В 1991 году мы шли в Ванавару через Хрустальный. Было нас шестеро, а точнее, два раза по три человека: Оля Мурыжникова, ее брат Дима Мурыжников, и я, Слава Кривяков, их случайный родственник (по терминологии Миши Лаходынова) по Олиной линии. Это одна тройка. Вторая – Оля Федорова, Поля Федорова, Олина дочь и Лариса Павлова.
Шли мы не быстро, но весело, точнее, нескучно. Позади у нас уже был спринт за забытым на базовой стоянке «Угакит» маслом; хождение по профилям с их упорным стремлением пройти через вершины всех встречных сопок и середины всех болот; сухая ночевка в 700 метрах от воды; хороший двухчасовой ливень; дневка на Хрустальном с его благами цивилизации – печкой, электричеством, свежим вкуснейшим хлебом, большой комнатой с нарами в рубленом бараке и даже экскурсионной программой по уже не работающей шахте, где еще недавно добывали исландский шпат; перебор многочисленных дорог, выходящих из Хрустального с целью найти ту, заветную, самую сухую и короткую, ведущую в Ванавару.
И вот теперь мы подходили к зимовью, в котором собирались переночевать. Веселой толпой, сбросив рюкзаки, мы ввалились в эту небольшую избушку, обсуждая, кто на каких нарах будет спать, и что готовить на ужин. И посреди этого гомона от двери, где стоял Дима Мурыжников, вдруг явственно прозвучало: «Шипит». Никто особо не обратил на это внимание, и тогда Дима повторил чуть громче: «Шипит!». Внезапно наступила тишина, и в ней из угла над печкой раздалось негромкое, но угрожающее шипение.
После этого момента у всех, кто был там, обнаруживается монтажная склейка.

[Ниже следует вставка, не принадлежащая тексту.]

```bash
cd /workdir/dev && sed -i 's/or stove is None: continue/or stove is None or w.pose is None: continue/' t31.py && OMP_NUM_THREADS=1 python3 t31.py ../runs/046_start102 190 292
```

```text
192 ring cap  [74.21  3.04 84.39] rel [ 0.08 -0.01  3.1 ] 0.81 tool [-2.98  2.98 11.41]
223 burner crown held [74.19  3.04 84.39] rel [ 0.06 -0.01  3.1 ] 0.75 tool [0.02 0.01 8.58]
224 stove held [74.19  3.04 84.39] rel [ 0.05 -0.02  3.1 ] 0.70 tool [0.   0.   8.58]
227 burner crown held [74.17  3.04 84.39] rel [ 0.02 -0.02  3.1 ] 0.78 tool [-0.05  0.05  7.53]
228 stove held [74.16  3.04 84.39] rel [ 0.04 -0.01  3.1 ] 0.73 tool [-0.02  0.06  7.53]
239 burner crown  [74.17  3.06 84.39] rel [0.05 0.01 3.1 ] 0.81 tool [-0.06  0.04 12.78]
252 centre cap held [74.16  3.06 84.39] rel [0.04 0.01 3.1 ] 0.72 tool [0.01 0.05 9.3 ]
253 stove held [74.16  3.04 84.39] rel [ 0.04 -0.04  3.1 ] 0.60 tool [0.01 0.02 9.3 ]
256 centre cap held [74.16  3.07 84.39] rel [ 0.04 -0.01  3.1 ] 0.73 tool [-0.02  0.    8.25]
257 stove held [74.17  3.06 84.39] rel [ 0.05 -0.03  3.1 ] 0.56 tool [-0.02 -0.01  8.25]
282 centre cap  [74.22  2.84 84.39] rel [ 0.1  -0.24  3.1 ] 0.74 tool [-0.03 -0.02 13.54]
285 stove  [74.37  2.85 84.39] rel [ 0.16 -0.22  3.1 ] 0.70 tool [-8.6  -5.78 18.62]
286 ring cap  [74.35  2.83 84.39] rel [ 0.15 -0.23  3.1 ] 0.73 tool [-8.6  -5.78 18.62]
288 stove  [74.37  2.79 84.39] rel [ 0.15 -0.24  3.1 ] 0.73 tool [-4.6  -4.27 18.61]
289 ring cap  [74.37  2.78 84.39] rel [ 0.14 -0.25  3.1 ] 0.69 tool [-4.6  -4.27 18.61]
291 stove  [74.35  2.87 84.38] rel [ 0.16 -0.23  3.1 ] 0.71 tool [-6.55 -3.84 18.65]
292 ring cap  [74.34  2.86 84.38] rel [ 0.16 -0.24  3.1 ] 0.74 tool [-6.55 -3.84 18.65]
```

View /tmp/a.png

Только что шесть человек стояли перед небольшой низкой дверью зимовья внутри, а затем без перехода все эти же шесть человек стоят перед той же дверью, но снаружи. Лариса Павлова выломала рогатый прут из ближайшего куста и бестрепетно вошла в зимовье, вызвав тем самым смешанное чувство стыда и уважения у оставшихся снаружи мужчин и больших, сильных женщин. Через некоторое время она спокойно вышла и сказала: «Большая. Вылезла ко мне наполовину. Уходить не хочет».
Мы почтительно, но плотно закрыли дверь зимовья и пошли ставить палатки. Вечер в лагере выдался какой-то тихий и несколько настороженный.
Ушли мы утром без задержек и сожаления.